Subcellular localization of the NSm and NSm′ accessory proteins. (A) Vero E6 cells infected with either WT ZH548 virus or different AUG KO mutant viruses were fixed 16 h PI and stained with specific antibodies for the mitochondrial marker TOM22 and the anti-NSm MC14 Ab. Colocalization of the two signals is indicated by a yellow label in the merged images. (B) Vero E6 cells were either infected with the AUG 1+2 KO NSm′-V5 virus at an MOI of 3. Cells were fixed 16 h PI and stained with specific Abs for TOM22 (green) and V5 (red). Scale bars represent 20 µm.

Figure 4

Residual virulence of the AUG KO mutant viruses in C57BL/6 mice. (A, B) Six 8-week-old C57BL/6 mice were mock-infected (NI) or infected with 100 PFU of rescued WT virus (ZH548) or with 100 PFU of the different AUG KO mutant viruses knocked out for one of the first three in-frame AUG start codons present at the 5′ end of RVFV M segment (A) or for two of the five start codons (B). Mice were monitored over a period of 3 weeks, but no changes in survival rates were observed after day 14. (C) Eight-week-old C57BL/6 mice were infected with 100 PFU of rescued WT virus (ZH548) or with 100 PFU of the AUG 1 KO, AUG S1 KO, AUG 2+3 KO or AUG 1+2+3 KO mutant viruses. (D) Survival curve of C57BL/6 mice infected with different doses of rescued WT ZH548 virus or AUG 2+3 KO virus.
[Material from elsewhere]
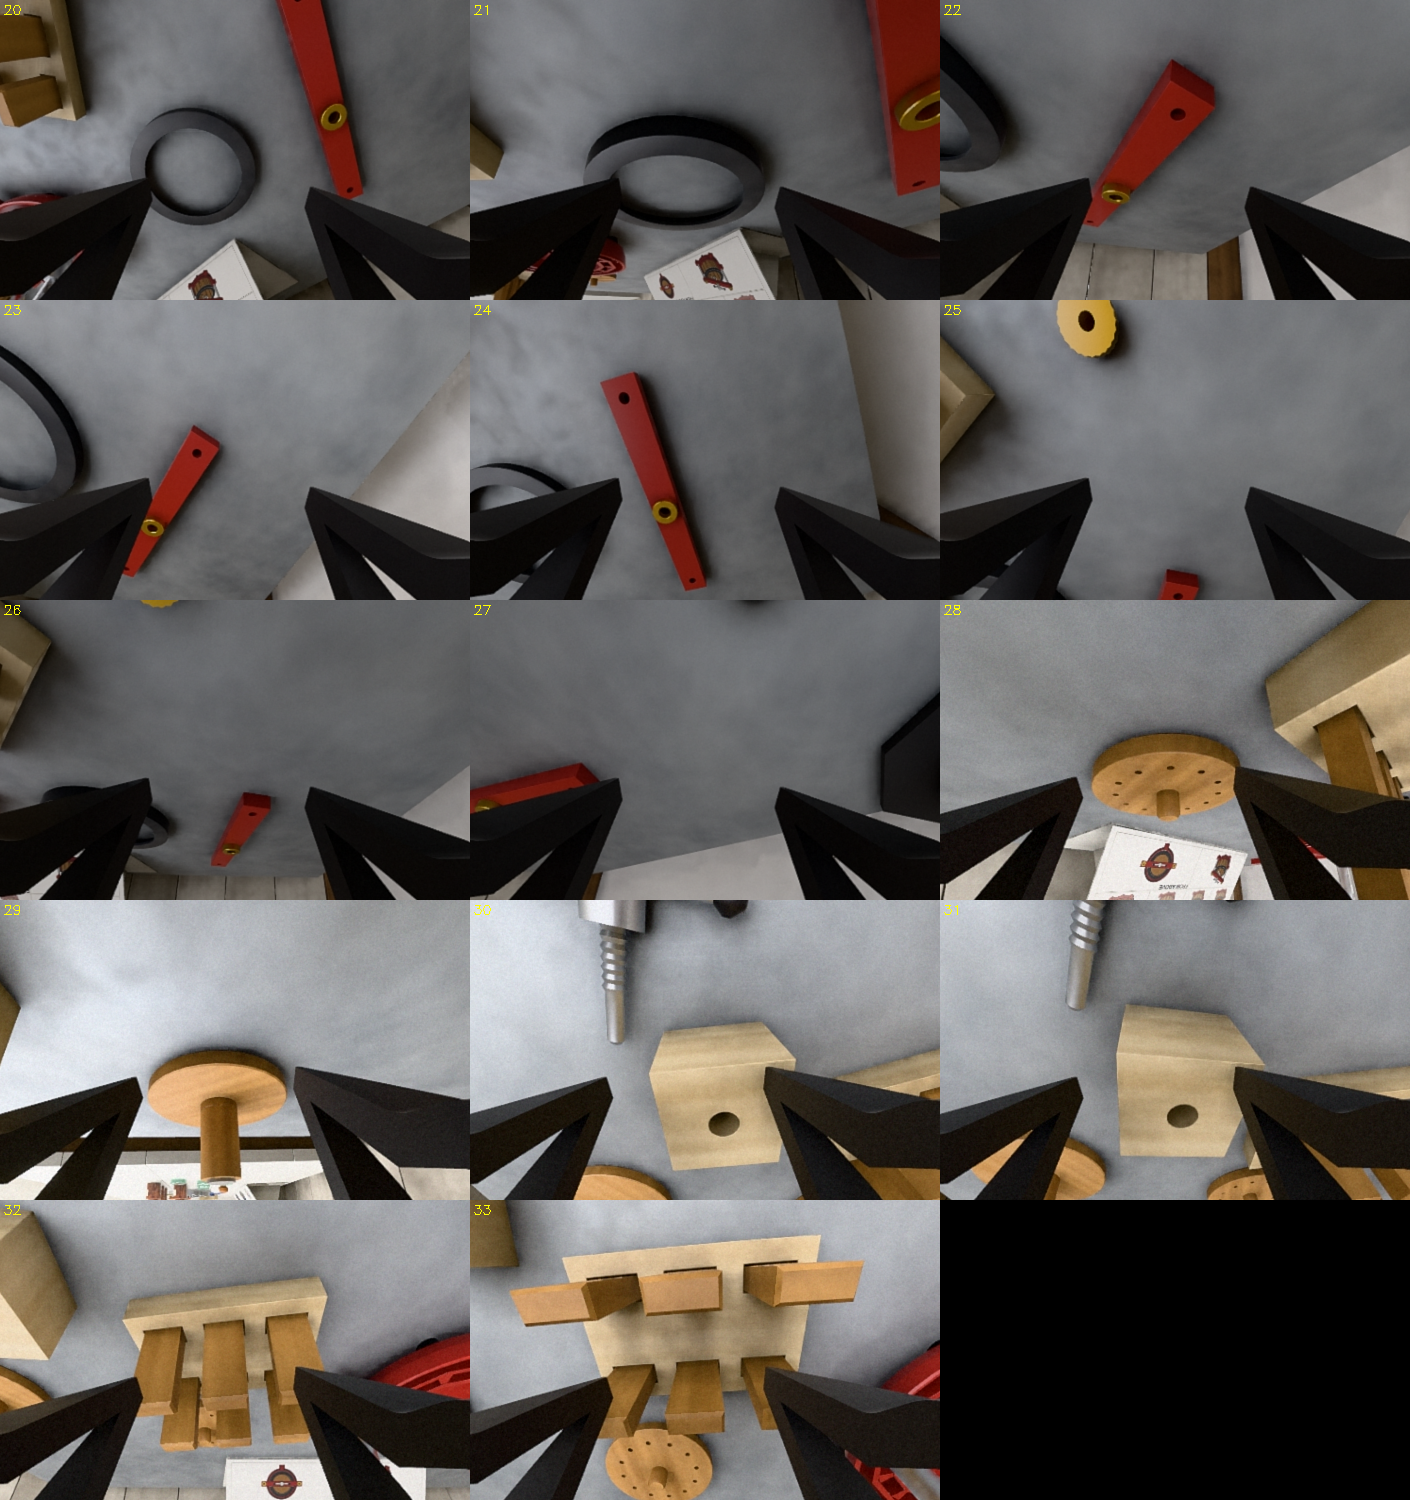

Eight-week-old C57BL/6 mice were infected with 1, 10 or 100 PFU of rescued WT ZH548 virus or 100, 1000 or 10 000 PFU of the AUG 2+3 KO mutant virus.

Figure 5

Growth behavior of the selected AUG KO viruses in cell culture. (A) Virus production in fibroblasts. L929 cells were infected at an MOI of 0.01 (left panel) or 3 (right panel). Supernatants were harvested at different time points, and virus production was quantified using plaque assays. (B, C) Virus production in RAW 246.7 cells. Cells were infected at an MOI of 0.01 (B left panel, C) or 3 (B right panel), and virus production was quantified using plaque assays. (D) Virus production in C6/36 cells infected at an MOI of 0.01. Virus production was monitored for 96 h PI. All values correspond to the average of a biological triplicate, and the corresponding error bars are reported. Growth curves are representative of several independent experiments.

Figure 6

Infection of Aedes aegypti mosquitoes by WT and AUG KO mutant viruses. (A, B) Female Aedes aegyti mosquitoes were infected with WT or mutant RVFV by ingestion of blood meals containing preparations of infectious viruses (titer 6.6×10⁷ PFU/mL). Viral loads were analyzed in the bodies and heads of the infected mosquitoes using plaque assays on different days PI. (A) Infection rates are given as the number of positive bodies divided by the total number of mosquitoes. (B) The dissemination rate was calculated from the number of positive heads relative to the total number of mosquitoes. The infection and dissemination rates were analyzed at 14 days PI (left panel) and 21 days PI (right panel).